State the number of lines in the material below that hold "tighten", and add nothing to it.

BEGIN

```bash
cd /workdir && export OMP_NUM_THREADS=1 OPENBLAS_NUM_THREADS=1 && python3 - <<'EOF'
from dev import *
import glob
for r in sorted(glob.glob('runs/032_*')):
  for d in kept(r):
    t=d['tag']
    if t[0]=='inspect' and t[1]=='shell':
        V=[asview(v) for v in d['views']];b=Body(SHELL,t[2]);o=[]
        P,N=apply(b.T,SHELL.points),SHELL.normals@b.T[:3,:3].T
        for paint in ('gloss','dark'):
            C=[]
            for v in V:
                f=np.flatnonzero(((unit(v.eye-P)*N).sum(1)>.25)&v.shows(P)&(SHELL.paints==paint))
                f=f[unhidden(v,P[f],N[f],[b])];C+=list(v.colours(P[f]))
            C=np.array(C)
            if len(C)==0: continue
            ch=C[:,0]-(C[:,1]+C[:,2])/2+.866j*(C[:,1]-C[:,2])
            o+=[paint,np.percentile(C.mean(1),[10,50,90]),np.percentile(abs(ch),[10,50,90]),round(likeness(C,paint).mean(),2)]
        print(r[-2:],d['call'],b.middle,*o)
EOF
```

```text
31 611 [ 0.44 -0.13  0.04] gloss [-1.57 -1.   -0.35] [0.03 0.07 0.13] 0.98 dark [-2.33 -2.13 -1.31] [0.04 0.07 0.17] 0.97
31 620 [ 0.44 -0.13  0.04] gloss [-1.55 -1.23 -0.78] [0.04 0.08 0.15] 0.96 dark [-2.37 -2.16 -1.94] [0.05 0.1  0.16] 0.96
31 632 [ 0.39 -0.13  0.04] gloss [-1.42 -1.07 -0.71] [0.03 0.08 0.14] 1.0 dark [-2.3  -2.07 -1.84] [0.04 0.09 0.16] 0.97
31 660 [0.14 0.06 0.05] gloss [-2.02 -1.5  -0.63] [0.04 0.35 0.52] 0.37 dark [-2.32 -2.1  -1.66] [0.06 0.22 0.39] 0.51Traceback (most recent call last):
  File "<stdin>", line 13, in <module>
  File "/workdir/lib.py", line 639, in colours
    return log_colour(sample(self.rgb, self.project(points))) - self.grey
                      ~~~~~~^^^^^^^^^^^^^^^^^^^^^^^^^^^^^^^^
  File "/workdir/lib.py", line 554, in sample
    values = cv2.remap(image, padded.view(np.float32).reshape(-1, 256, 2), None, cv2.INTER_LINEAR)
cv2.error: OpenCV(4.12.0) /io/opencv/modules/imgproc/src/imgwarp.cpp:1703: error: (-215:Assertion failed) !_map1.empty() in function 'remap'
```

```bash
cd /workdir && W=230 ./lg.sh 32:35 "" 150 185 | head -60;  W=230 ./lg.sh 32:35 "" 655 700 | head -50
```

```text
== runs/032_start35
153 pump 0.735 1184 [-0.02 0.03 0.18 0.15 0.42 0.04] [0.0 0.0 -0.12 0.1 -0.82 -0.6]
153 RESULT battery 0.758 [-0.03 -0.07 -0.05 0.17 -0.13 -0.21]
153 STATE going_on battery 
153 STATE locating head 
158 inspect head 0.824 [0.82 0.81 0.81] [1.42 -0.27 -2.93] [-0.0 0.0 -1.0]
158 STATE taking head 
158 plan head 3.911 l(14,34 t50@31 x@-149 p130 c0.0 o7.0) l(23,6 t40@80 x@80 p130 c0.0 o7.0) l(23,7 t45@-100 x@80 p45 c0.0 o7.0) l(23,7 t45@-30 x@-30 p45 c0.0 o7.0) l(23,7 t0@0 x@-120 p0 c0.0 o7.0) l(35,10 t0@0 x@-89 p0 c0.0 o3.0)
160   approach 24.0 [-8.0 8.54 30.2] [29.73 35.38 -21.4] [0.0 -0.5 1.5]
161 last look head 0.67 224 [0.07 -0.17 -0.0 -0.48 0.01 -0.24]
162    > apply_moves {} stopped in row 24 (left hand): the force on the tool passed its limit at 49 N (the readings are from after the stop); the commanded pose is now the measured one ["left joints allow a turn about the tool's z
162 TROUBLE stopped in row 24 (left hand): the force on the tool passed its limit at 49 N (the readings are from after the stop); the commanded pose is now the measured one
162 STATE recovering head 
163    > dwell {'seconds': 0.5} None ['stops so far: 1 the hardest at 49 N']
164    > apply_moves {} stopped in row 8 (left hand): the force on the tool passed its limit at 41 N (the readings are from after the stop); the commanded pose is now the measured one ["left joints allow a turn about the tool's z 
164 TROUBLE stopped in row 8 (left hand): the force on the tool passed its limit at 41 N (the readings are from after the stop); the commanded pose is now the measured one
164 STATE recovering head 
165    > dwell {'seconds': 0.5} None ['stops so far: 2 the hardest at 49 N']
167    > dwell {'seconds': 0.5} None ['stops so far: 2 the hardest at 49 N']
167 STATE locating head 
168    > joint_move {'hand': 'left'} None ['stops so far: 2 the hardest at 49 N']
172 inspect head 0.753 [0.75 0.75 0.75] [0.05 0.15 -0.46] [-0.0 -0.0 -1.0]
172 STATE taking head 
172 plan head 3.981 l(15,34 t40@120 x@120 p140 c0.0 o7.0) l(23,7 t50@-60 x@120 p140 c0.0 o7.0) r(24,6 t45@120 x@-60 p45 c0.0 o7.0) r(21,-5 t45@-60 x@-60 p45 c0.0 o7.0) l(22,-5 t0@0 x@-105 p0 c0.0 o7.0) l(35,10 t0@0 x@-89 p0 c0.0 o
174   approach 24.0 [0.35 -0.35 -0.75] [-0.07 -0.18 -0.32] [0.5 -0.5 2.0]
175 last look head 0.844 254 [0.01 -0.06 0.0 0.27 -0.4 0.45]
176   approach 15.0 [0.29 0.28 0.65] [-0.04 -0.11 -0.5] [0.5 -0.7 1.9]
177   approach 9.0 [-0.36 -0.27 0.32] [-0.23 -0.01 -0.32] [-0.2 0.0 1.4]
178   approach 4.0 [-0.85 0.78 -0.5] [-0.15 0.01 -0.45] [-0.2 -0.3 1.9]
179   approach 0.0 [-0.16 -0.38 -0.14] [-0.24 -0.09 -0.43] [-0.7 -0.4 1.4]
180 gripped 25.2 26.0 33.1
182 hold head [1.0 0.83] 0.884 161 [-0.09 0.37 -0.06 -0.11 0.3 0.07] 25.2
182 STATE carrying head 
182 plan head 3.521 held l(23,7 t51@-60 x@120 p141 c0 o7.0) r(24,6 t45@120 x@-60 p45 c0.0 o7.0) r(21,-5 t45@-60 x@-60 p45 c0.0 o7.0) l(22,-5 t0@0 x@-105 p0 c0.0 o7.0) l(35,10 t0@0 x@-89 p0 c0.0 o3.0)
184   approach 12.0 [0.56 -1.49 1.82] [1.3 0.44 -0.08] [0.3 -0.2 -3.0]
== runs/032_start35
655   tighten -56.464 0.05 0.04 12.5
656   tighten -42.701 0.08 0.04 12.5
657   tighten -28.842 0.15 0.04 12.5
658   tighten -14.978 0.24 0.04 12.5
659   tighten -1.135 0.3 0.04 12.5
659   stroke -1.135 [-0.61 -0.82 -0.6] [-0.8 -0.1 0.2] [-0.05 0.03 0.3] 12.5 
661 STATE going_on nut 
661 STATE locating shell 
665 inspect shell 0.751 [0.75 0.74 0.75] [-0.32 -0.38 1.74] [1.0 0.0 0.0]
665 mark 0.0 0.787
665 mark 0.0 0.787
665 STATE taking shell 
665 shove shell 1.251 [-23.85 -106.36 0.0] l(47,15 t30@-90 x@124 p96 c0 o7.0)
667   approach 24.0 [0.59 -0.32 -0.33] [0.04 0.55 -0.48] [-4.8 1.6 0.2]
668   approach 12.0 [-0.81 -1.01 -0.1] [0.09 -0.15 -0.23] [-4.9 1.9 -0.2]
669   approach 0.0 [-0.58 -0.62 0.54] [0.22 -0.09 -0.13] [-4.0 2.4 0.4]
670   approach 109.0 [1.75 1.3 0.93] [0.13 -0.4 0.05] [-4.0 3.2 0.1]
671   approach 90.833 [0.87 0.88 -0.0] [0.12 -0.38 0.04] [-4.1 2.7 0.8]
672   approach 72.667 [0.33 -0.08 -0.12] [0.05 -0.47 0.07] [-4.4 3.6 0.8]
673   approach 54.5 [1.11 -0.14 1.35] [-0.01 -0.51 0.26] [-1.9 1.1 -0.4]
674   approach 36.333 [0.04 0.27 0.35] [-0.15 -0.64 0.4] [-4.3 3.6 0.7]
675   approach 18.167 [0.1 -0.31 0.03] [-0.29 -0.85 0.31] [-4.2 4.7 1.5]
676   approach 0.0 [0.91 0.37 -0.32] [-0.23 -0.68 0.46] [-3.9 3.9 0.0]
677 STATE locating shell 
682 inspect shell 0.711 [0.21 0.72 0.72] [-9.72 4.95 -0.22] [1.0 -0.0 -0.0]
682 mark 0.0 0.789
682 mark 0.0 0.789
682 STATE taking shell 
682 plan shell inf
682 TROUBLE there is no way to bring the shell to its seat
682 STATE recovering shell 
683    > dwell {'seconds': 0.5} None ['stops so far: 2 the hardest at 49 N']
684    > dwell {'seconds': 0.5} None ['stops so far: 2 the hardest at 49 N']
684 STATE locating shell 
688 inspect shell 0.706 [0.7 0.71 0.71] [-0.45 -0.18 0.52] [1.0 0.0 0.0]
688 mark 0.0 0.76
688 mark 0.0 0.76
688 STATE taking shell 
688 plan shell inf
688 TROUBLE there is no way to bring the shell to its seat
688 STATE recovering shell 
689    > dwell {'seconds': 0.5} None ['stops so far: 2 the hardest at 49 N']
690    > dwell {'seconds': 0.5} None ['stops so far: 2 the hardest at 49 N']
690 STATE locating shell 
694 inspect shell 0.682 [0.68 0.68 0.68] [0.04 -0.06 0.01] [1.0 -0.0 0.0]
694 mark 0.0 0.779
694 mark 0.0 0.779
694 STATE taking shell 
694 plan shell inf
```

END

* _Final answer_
5